E invece no, ci sono ancora. Magari copulano pure, ma esistono tuttora come registi.
E perché ne dobbiamo parlare, se non li abbiamo mai sentiti? Perché sono bravi, senza girarci troppo intorno. Ma proprio bravi. E il fatto di non averli mai sentiti è una colpa. Non vostra, ci mancherebbe. Mica siamo qua a fustigarci vicendevolmente (non v’infingete nell’eventualità, zozzoni): la colpa è della distribuzione, che li rende praticamente invisibili in Italia. È anche vero, perché a noi piace spaccare il capello in quattro (e anche una serie di altre cose, ma non approfondiamo oltre), che in questo particolare momento storico chi vuole davvero vedere un film in qualche modo a vederlo alla fine ce la fa. Certo, non al cinema. E se un film non è al cinema, se la visione è personale come il kinetografo di Edison, tutte le riviste, i blog, i vlog, i cazzi e i mazzi fanno lo stesso ragionamento che ho fatto io poco fa. Cercano un pretesto per parlarne. E quindi non se ne esce.
Usciamone.
Quello che presenteranno a Cannes è solo il loro quarto film. I tre precedenti hanno mostrato due registi con uno sguardo paradossale, perché si ciba completamente di vestigia del passato (gli anni Settanta del cinema di genere) alterandole con uno stile del tutto originale, in cui la costruzione estetica si mangia le dinamiche di narrazione. Se le divora e non lascia avanzi. Non le annulla, ma le digerisce e le risputa fuori facendole diventare esse stesse criteri del racconto. Un’estetica che è già in sé narrativa. Perché fa una cosa semplicissima, ma non la dite a nessuno: fa film esplorando tutte le possibilità del linguaggio cinematografico. Che roba, eh? Niente di così nuovo, ma tutto miscelato insieme provoca la vertigine.
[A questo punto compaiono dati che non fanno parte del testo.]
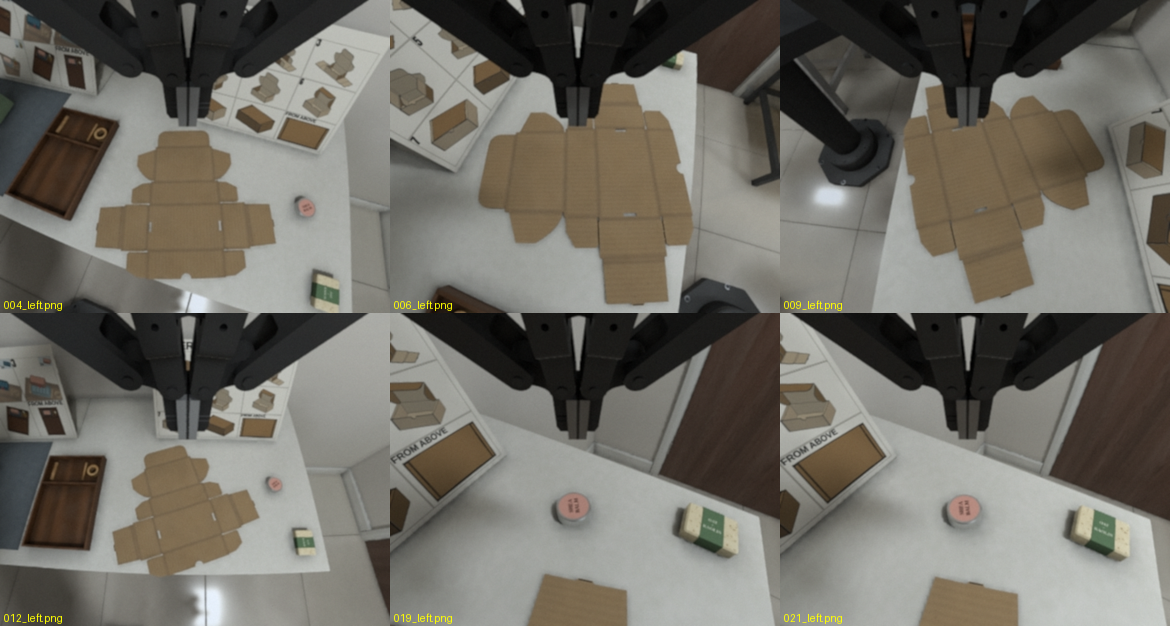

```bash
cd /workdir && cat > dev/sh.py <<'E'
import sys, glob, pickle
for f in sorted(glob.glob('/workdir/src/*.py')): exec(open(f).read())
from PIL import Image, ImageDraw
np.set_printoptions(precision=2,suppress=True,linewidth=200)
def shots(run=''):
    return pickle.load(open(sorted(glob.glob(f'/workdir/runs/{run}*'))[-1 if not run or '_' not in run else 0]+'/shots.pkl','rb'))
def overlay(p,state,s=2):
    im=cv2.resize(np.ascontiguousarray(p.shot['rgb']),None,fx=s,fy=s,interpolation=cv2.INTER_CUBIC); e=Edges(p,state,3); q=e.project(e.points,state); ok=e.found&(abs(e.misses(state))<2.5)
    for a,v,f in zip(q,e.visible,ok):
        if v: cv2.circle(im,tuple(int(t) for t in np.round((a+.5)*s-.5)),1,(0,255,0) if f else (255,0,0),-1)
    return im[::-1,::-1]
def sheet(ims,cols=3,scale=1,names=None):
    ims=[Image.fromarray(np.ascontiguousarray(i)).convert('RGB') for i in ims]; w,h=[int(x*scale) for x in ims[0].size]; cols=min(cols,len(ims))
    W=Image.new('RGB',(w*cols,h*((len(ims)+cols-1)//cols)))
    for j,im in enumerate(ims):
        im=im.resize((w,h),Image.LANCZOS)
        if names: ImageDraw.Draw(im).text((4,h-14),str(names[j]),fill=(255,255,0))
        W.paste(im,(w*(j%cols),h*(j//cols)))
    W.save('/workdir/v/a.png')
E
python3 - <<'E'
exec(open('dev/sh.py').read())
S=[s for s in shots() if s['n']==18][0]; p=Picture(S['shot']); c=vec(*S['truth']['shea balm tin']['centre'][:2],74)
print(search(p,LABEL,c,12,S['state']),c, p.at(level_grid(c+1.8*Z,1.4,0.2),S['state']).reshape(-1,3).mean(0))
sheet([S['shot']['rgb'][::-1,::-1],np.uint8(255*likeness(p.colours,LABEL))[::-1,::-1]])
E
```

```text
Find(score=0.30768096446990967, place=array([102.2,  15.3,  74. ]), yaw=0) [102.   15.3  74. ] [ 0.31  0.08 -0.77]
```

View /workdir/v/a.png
Amer è il loro primo film, scelto nientepopodimeno che da Tarantino come uno dei migliori titoli del 2010. “Amer” sta per “amaro”, ma suona anche come “amare”, e la consonanza, al di là del conflitto di senso, ha in sé il nucleo metaforico del film. Nessuna pretesa di originalità del soggetto: il percorso di crescita di una bambina, Ana, poi adolescente e infine giovane adulta, è trattato come un film dell’orrore. E i percorsi di crescita, si sa, spesso sono conditi con identica metafora (da Hansel e Gretel in avanti). Tutto già visto. Ma non in questo modo. Ogni inquadratura, soprattutto dall’adolescenza della protagonista in avanti, trasuda una deliberata malizia erotica che ad un certo punto rende dubbiosi sulla reale natura di ciò che si sta guardando. Una tensione robusta, tra Mario Bava ed Emmanuelle, gestita con un equilibrio ammirevole, che non sfocia mai nel terrore pacchiano o nella fregola del porno, ma dondola di qua e anche un po’ di là. Un film dal gusto giapponese. E chi ha una cultura onanistica sa di cosa parlo.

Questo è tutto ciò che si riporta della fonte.